Он резко захлопнул папку и посмотрел Борису прямо в глаза.
«Жидкое оно какое-то, мое дело, – подумал Кончак. – Не собрали фактов. А впрочем, того, что там есть, будет достаточно, чтобы меня шлепнуть… Обидно даже! Если бы хоть убил какого-нибудь партаппаратчика или правда заговор составил… А так пристрелят ни за что, как барана! Неужели конец? Даже суда не будет? Выведут во двор и пристрелят? Или в подвал? Или будут бить, чтобы я показал еще на кого-нибудь? Так и будут “создавать” организацию. Сволочи!»
И тут вдруг к Кончаку вернулось то самое чувство, которое владело им с утра, – чувство спокойствия и уверенности в том, что он справится с любыми трудностями. Ему даже на секунду показалось, что в полутемный затхлый кабинет на мгновение проник солнечный свет.
– Извините, как вас зовут? – вдруг обратился он к мужчине в форме.
Тот посмотрел на него с удивлением.
– Молчанов, Леонид Михайлович, – ответил тот, но тут спохватился и строго добавил: – Но вам следует обращаться ко мне «гражданин старший оперуполномоченный».
– Гражданин старший оперуполномоченный, – тут же послушно подхватил Кончак, – я хочу сделать сообщение.
– Вот как? – В глазах оперуполномоченного появился интерес. – О чем же вы хотите сообщить?
– Я признаю свое участие в подпольной организации, созданной бывшими офицерами царской армии, участниками Белого движения… – бодро начал Кончак.
Молчанов довольно улыбнулся.
– Единственным обстоятельством, которое отчасти может смягчить мою вину, является то, что наша организация не успела перейти к активным действиям, так как ее работа была своевременно пресечена органами.

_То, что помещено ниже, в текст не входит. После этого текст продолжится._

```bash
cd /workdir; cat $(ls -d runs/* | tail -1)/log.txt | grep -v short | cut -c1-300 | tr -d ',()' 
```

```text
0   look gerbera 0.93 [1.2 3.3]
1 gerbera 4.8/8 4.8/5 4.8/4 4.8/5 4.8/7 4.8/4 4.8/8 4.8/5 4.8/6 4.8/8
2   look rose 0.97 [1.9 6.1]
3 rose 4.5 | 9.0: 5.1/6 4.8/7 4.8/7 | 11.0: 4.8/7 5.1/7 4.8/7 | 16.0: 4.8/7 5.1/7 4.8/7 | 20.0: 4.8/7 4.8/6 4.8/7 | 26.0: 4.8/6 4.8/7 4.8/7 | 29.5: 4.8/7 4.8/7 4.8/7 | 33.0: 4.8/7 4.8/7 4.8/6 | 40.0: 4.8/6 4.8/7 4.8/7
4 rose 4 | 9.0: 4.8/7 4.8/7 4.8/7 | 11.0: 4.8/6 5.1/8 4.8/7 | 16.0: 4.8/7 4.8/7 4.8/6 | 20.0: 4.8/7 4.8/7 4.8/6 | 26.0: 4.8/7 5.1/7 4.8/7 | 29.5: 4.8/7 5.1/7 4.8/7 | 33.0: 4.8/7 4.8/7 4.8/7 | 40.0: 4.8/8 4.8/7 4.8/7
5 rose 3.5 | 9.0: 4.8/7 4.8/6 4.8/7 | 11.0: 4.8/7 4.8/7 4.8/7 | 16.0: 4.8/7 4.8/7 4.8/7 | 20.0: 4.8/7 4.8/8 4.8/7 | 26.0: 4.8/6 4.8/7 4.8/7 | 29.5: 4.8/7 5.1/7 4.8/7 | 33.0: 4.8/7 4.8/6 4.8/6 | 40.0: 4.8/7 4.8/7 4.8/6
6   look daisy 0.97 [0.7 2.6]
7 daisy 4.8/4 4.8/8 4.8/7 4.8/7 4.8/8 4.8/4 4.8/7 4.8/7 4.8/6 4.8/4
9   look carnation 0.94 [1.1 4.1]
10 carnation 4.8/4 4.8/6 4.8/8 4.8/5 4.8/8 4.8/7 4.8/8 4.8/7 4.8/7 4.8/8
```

Кончак чуть было не сказал «доблестными», но вовремя спохватился. «Не хватало еще, чтобы этот урод решил, что я над ним издеваюсь», – подумал Борис.
– …По сути дела, вся деятельность организации свелась к антисоветским разговорам.
Кончак перевел дух.
– Я глубоко раскаиваюсь в содеянном и сожалею о том, что позволил контрреволюционным элементам втянуть себя в это преступное дело… Я понимаю, что у советской власти есть основания не доверять мне, бывшему офицеру, но все же хочу просить… дать мне возможность… искупить свою вину перед народом и перед Россией…
«Не слишком это я? – успел подумать Борис. – Ах, все равно терять нечего!»
Повисла пауза.
– И как же это вы хотите искупить вину, гражданин Кончак? – скривился Молчанов.
– Я являюсь научным сотрудником и непосредственно участвую в исследованиях, результаты которых могут быть использованы для борьбы с врагами советской власти…
– Это каким же образом?
– Позвольте изложить все в письменном виде.
Молчанов секунду подумал, потом полез в стол и вынул оттуда стопку чистых листов.
– Валяйте!
Кончак взял ручку и начал торопливо писать. Молчанов тем временем встал из-за стола и начал расхаживать по комнате за спиной у Кончака, что-то насвистывая. Борису это страшно мешало, но сделать он ничего не мог. Через полчаса он отложил ручку и выпрямился.
– Вот.
Молчанов взял в руки листки, уселся за стол и принялся читать. Кончак пристально всматривался в его лицо, стараясь угадать, заинтересовала ли его записка или нет. Так, наверное, всматривается в лицо редактора молодой писатель, надеющийся на успех своего первого рассказа. Однако на лице Молчанова не отражались никакие чувства. Он читал не торопясь и время от времени шевелил губами, словно проговаривая про себя какие-то фразы из текста. Закончив чтение, он отложил бумаги и прикрыл глаза.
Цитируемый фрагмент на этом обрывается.